From beginning to end, the Bible unpacks this tension we feel in our holiday feasting. God created us with the ability to see and taste and savor different foods, both for our sustenance and enjoyment. It’s the reason a bite of chocolate cake can instantly take us back to our childhood visits to grandma’s house or why receiving a beloved family recipe is an honor. When God created the earth, he placed Adam and Eve in a garden with foods that would sustain them and fuel their bodies.[1] There was no calorie-counting, no food pyramids, no trans fats, no preservatives. There was no looking at the month’s meal plan or grocery budget and feeling shoulders tense up . . . that is, until sin entered the world with a bite of—you guessed it—food.[2]
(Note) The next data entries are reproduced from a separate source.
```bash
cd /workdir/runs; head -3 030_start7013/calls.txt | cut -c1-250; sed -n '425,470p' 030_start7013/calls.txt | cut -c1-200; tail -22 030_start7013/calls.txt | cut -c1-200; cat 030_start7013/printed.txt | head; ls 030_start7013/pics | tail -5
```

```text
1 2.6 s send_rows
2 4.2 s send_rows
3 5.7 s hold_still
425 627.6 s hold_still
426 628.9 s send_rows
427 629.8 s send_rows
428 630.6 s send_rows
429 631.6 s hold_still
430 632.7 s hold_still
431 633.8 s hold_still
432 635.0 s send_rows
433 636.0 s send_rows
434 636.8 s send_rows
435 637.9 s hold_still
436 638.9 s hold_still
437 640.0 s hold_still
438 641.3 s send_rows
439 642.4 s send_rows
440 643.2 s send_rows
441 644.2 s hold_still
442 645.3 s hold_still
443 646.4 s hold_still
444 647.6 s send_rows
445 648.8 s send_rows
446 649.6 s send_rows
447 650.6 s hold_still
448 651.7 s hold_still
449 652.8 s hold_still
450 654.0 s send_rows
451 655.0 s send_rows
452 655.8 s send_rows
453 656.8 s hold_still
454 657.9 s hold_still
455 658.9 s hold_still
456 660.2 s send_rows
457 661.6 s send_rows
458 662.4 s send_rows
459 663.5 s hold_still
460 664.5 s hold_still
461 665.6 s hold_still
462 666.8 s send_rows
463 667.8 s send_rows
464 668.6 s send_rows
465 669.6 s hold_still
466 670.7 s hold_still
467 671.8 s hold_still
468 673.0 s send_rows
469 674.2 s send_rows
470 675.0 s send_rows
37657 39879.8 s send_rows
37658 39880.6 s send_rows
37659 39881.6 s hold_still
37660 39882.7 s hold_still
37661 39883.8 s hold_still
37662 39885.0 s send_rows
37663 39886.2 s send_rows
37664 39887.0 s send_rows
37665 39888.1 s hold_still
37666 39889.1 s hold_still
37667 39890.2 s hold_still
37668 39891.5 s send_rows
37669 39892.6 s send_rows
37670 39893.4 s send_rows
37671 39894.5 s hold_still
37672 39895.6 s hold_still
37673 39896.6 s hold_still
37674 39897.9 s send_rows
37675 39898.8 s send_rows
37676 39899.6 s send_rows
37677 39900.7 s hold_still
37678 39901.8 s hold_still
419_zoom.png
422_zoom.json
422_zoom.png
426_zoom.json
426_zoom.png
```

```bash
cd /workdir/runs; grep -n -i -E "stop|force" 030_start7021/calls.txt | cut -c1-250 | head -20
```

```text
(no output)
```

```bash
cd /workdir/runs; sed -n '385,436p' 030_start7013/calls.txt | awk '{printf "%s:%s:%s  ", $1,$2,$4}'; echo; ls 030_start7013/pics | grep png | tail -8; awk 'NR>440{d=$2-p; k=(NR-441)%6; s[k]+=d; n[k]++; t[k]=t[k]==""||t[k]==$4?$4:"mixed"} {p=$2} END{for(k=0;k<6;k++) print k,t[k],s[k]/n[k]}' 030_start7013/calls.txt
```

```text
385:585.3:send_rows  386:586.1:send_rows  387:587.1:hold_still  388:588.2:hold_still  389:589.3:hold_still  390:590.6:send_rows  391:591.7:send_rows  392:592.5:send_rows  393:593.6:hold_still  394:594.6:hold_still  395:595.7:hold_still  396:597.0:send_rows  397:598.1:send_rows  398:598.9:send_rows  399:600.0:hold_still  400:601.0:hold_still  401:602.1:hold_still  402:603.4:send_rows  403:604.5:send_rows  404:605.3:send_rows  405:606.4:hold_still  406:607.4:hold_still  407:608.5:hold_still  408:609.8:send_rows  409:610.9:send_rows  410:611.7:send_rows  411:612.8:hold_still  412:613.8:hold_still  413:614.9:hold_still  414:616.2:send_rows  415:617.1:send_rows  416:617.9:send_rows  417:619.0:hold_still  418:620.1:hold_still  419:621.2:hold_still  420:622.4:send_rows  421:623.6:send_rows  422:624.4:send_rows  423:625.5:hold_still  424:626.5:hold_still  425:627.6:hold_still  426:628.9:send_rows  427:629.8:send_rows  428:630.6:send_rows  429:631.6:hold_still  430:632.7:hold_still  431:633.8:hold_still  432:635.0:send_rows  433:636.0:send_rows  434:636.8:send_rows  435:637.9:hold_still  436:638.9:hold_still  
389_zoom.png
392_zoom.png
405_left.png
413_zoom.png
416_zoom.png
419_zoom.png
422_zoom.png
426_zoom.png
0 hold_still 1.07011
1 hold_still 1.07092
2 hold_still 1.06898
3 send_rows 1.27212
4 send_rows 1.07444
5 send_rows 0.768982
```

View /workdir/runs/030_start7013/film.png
In God’s grace, though, food after the fall is still a good gift we can taste and enjoy. In fact, we see in Scripture that the Lord uses it often for remembrance and thanksgiving. When the Israelites fled Egypt, God first called them to a meal of remembrance.[3] During Jesus’s time on earth, he put God’s glory on display through acts like feeding 5,000 people with just five loaves and two fish[4] and turning water to wine.[5] Before he journeyed to the cross, Jesus took the time to sit with his disciples and have a meal of bread and wine, saying: “This is my body, which is given for you. Do this in remembrance of me” (Luke 22:19).
When we stop to think about the ways God uses food as a daily grace to us, it reminds us just how much he loves his children. Food can soften conversations and teach us about new cultures. It’s a beautiful thread that weaves through times of grief and celebration, busyness and rest, and across all of history. Because of God’s kindness to us, a world filled with sin still makes room for a world where we can see glimpses of heaven through a joyful table and a good meal.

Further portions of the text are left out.